En zo zou de ontdekking van microbiële sporen op Mars dus enorme implicaties hebben voor de manier waarop we naar andere werelden en ook naar onszelf gaan kijken. Maar wat nu als Perseverance niets vindt? Dat is denkbaar, zo stelt Van der Tak. Maar hij benadrukt dat de rover – die dus gebouwd is om dode aliens te vinden – met een beetje geluk wél aan kan tonen dat er leven op Mars is geweest, maar nooit hard zal kunnen maken dat er nooit Martiaans leven is geweest. “Het is best mogelijk dat de rover op Mars geen sporen kan vinden van leven, maar dan kun je nog niet uitsluiten dat er leven is geweest. Daarvoor zou je namelijk eerst elke centimeter moeten afspeuren. Keihard bewijs dat er geen buitenaards leven is (geweest), zal er dan ook niet komen.” Overigens verwacht Van der Tak zeker niet dat Perseverance met legen handen zal blijven staan. “De rover ontdekt allicht wel iets.” Misschien geen doorslaggevend bewijs voor leven. “Maar er zullen zeker wel heel interessante aanwijzingen gevonden worden. Ik kijk daar zeer naar uit.”
Enceladus en Europa
En zo blijven de pijlen van NASA en ook andere ruimtevaartorganisaties in de zoektocht naar buitenaards leven heel nadrukkelijk op Mars gericht. En dat is enerzijds begrijpelijk, zo stelt Van der Tak. De planeet is met een reistijd van pak ‘m beet zeven maanden min of meer om de hoek. En na heel wat oefenen hebben we het landen op de rode planeet ook redelijk onder de knie gekregen. Anderzijds moet echter worden opgemerkt dat er in ons zonnestelsel nog veel meer – en misschien wel betere – kandidaten voor buitenaards leven zijn. Van der Tak denkt dan met name aan Jupiters maan Europa en Saturnus’ maan Enceladus. Beiden zijn met een dikke laag ijs bedekt en op het eerste gezicht niet heel gastvrij. Maar onder die ijslaag gaat op beide manen een vloeibare oceaan schuil waarin mogelijk tot op de dag van vandaag leven te vinden is. Beide manen zijn een stukje verder weg van Mars en – vanwege die ijskap – lastiger te bemonsteren. “Maar ze zijn ook zeker een bezoekje waard.” Inmiddels zijn er concrete plannen voor een missie naar Jupiter en maan Europa: in 2022 gaat de JUpiter ICy moons Explorer (kortweg JUICE) de lucht in, om vervolgens in 2029 bij Jupiter aan te komen. Ondertussen stapelt het bewijs dat er ook buiten ons zonnestelsel leefbare planeten te vinden zijn, zich op. De meest veelbelovende planeten worden hopelijk in de komende jaren met behulp van de James Webb Space Telescope (JWST) en Atmospheric Remote-sensing Infrared Exoplanet Large-survey (ARIEL) nader onder de loep genomen. Beide telescopen kunnen in de atmosfeer van exoplaneten zoeken naar (combinaties van) gassen die wijzen op de aanwezigheid van leven. “Er zit van alles in de pijplijn,” concludeert Van der Tak.

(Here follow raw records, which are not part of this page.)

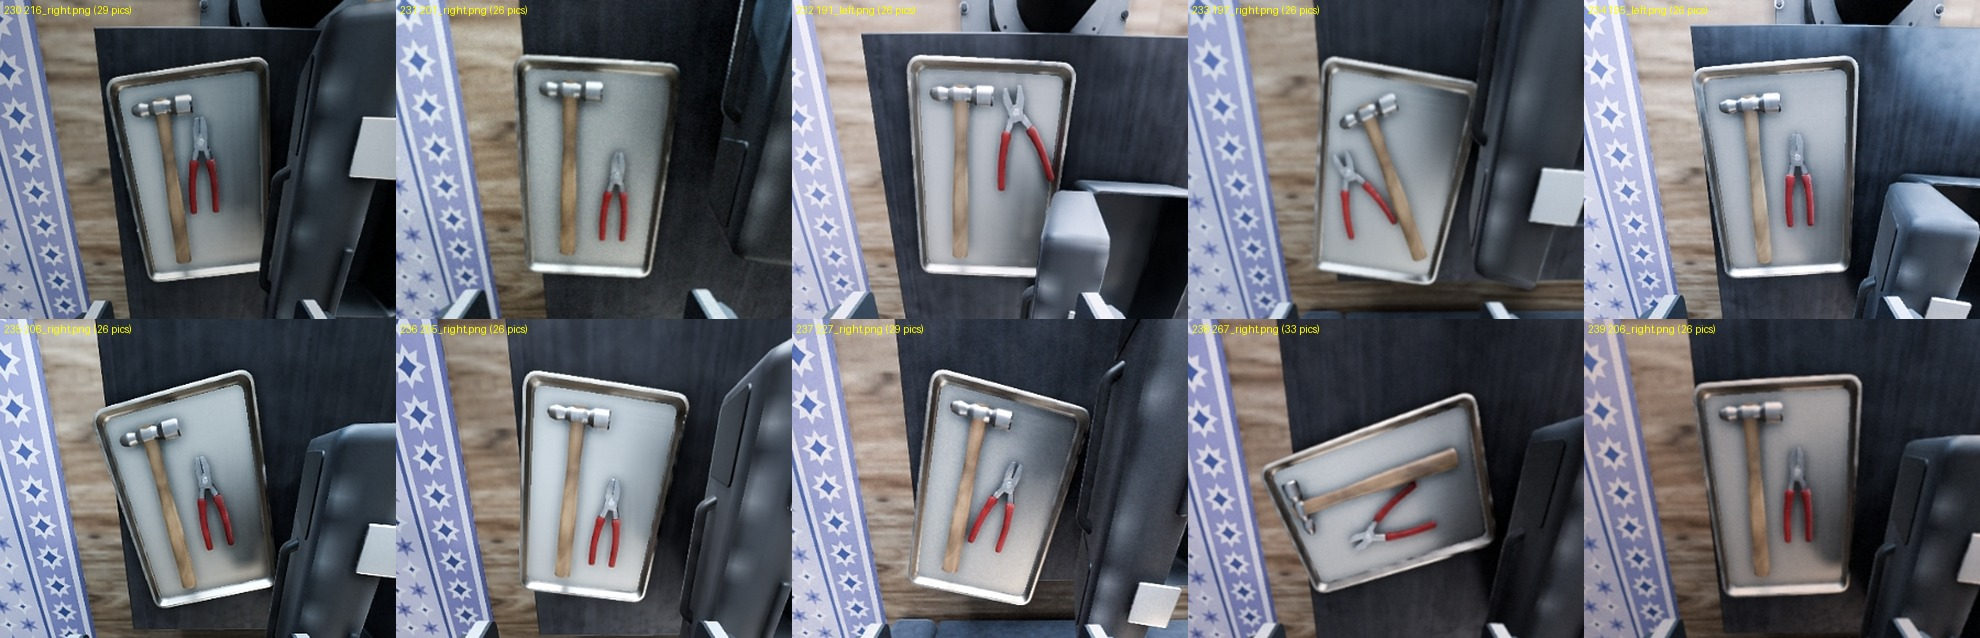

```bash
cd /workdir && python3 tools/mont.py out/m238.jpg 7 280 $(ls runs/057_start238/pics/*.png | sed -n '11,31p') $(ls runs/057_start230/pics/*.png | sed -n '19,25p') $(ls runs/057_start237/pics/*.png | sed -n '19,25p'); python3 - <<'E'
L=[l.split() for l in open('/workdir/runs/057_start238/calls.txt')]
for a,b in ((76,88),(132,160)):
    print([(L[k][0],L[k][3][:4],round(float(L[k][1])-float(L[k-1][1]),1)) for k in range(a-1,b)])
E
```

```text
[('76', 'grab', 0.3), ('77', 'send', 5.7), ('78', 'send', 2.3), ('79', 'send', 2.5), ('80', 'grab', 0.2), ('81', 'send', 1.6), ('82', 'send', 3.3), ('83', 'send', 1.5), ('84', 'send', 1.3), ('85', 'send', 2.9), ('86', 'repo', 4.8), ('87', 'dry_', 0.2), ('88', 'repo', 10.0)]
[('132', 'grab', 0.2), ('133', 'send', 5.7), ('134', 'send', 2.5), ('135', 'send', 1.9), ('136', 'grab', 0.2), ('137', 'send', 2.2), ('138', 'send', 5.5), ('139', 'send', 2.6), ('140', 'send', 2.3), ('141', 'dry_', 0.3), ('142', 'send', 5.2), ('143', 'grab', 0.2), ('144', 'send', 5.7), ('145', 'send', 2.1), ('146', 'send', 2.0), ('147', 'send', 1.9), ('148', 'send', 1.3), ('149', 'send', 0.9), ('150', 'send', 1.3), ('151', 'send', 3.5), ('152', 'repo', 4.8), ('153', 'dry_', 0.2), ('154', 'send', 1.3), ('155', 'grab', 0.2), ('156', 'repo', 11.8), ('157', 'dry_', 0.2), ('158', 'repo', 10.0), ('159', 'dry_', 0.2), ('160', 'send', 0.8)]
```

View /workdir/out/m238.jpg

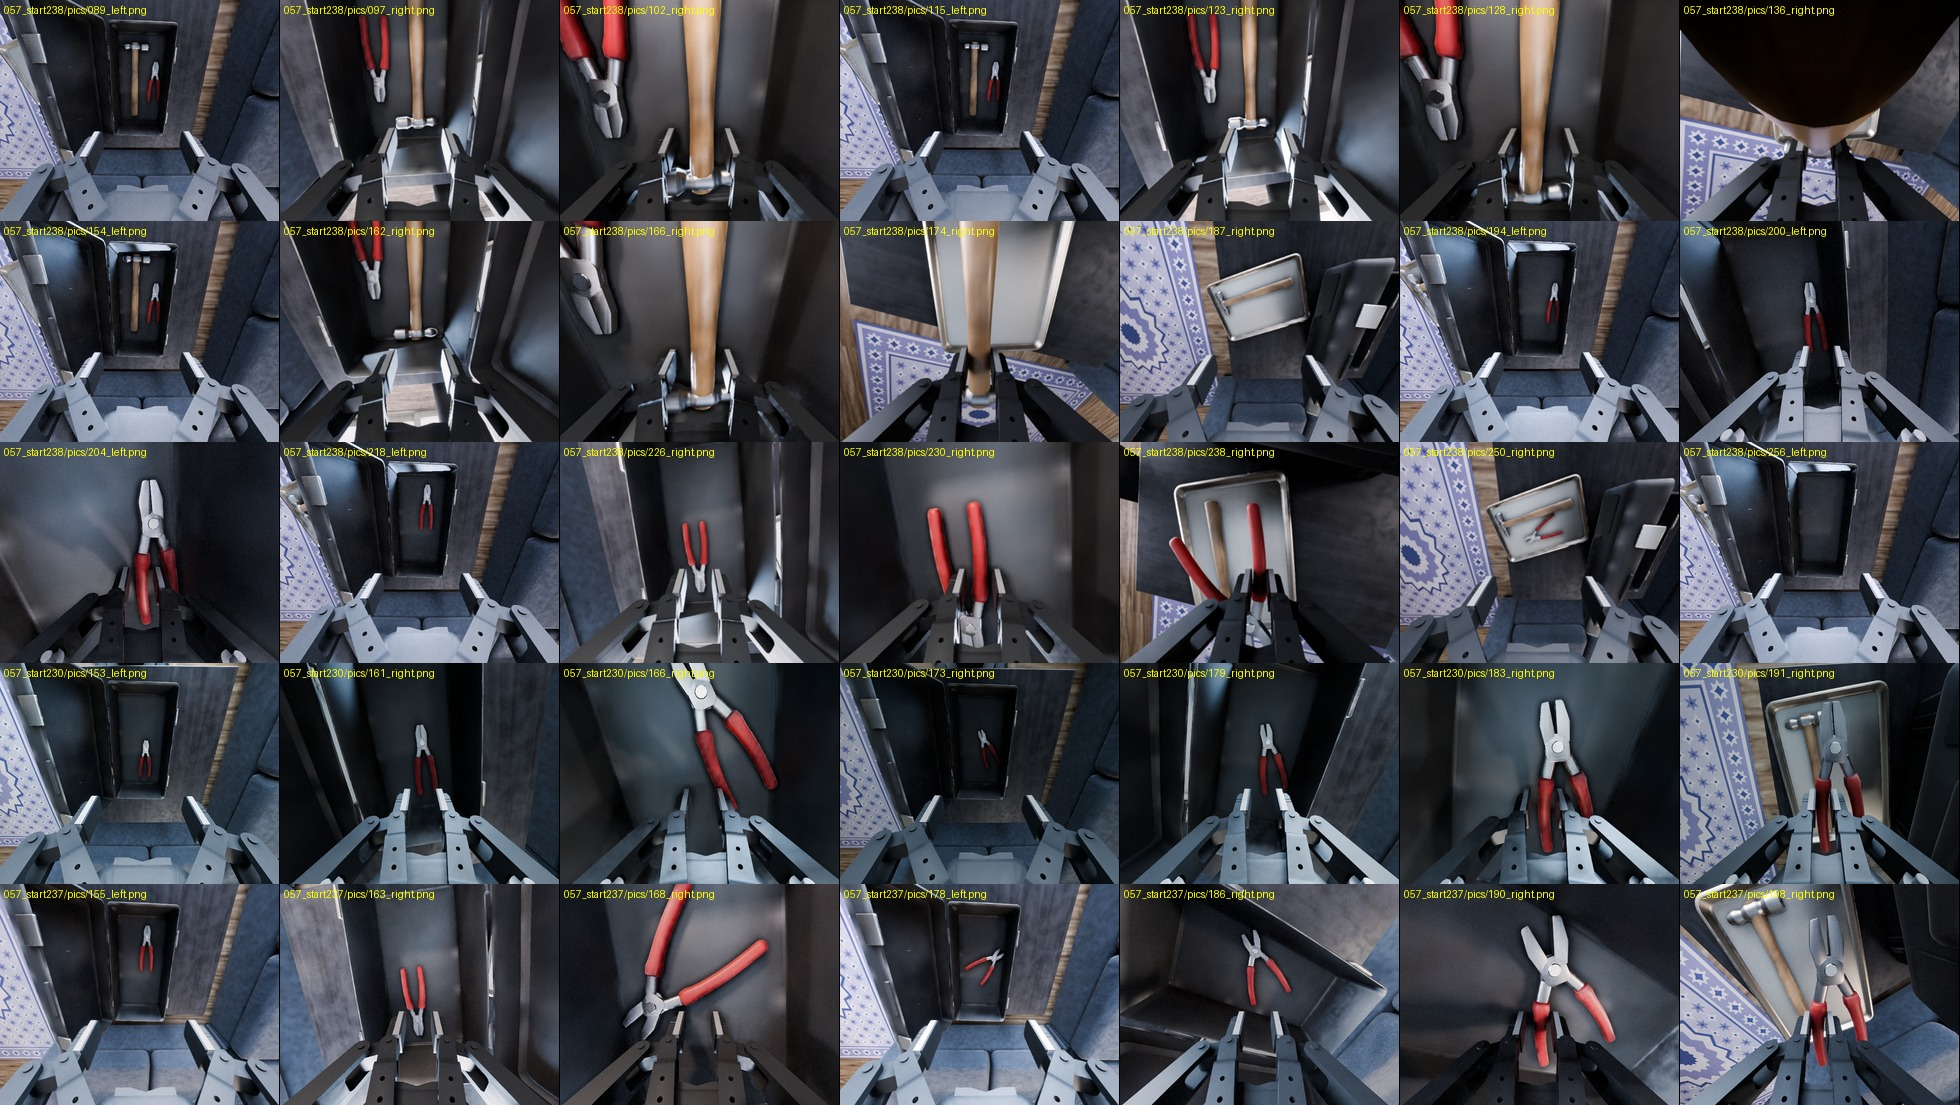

Al met al lijkt het dan ook een kwestie van tijd voor we buitenaards leven vinden. “Misschien wel in ons zonnestelsel: hedendaags leven op de ijsmanen of vroeger leven op Mars.” Of anders daarbuiten, op exoplaneten of hun nog te ontdekken manen. “Er zijn zoveel spannende projecten bezig.” En dus is er ook genoeg om naar uit te zien, te beginnen met de aankomst van Perseverance op Mars. “We zullen de komende jaren veel leren over het leven elders en daarmee dus ook over het leven hier,” zo voorspelt Van der Tak.